The sailing vessel had brought one or more light cannon, which were wrestled ashore at British Landing and hauled up through the interior of the Island to a location above Fort Mackinac. On the morning of July 17, the British and Natives displayed their troops and cannon surrounding the fort, and demanded its surrender. The operation was completely successful. Fort Mackinac fell to the British without a single casualty.

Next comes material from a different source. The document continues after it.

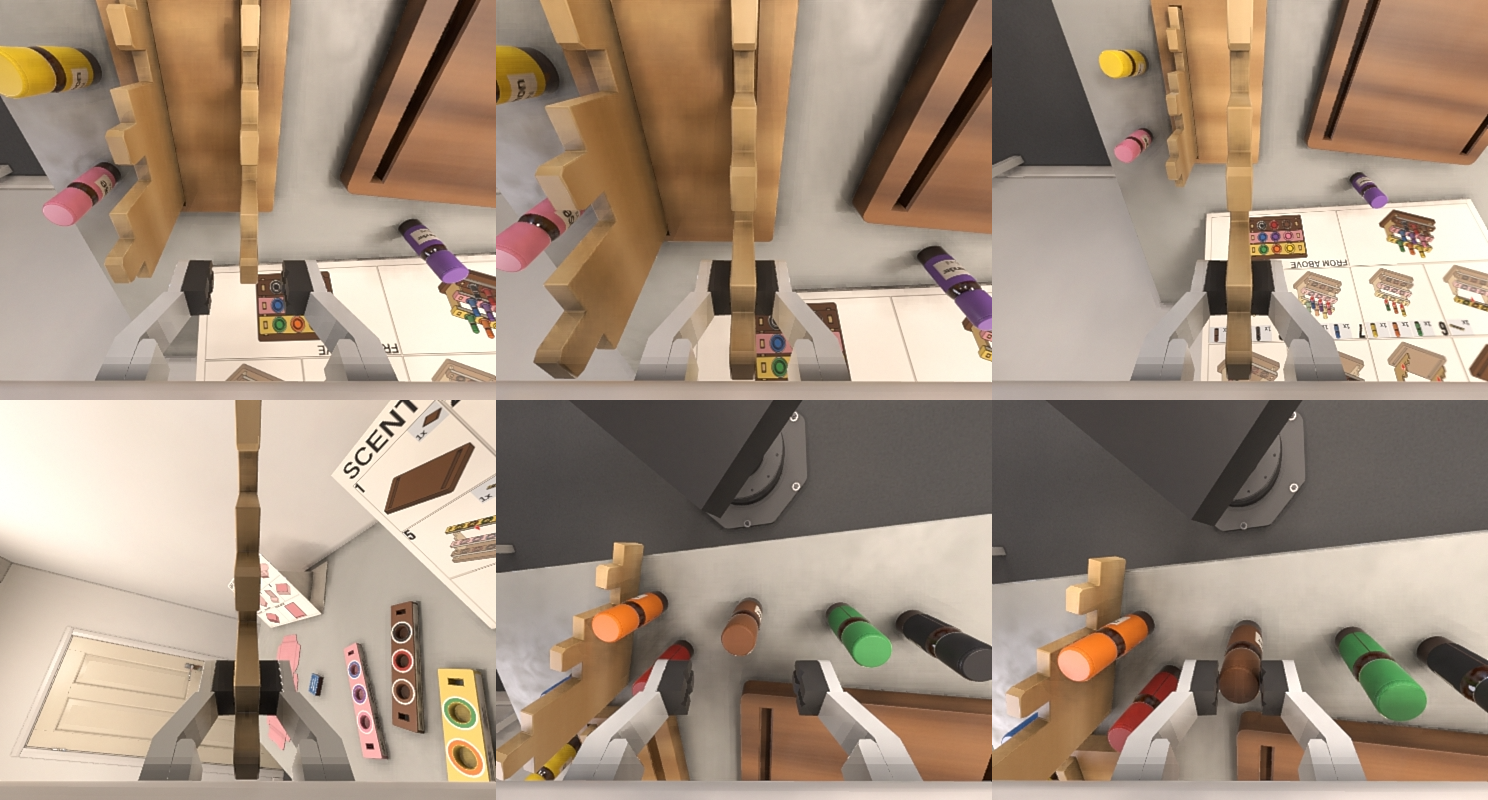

Two years later, on August 4, 1814, as the War of 1812 moved towards its conclusion, an American expeditionary force landed here at British Landing in an attempt to recapture Fort Mackinac from the British. Unlike the British landing of 1812, the American landing of 1814 was not a surprise and was not successful. The 1814 amphibious operation was a failure and the American detachment was forced to re-embark on the same day.

==Recent years==
British Landing is now an important intersection on M-185 (Lake Shore Road), the state highway that serves as a non-motorized road and bicycle pathway around the shore of Mackinac Island. Like the rest of Mackinac Island, M-185 is not open to motor vehicles. During the summer months, British Landing is frequented by visitors who have arrived by bicycle or horse-drawn carriage.

British Landing was for many years the home of noted Shakespearean and drama scholar John McCabe.

Much of the land in the British Landing area is located in Mackinac Island State Park.

==Registered historic site==
In 1958, British Landing was added to the list of registered Michigan historic sites as Registered Site SO187. A historic marker was erected.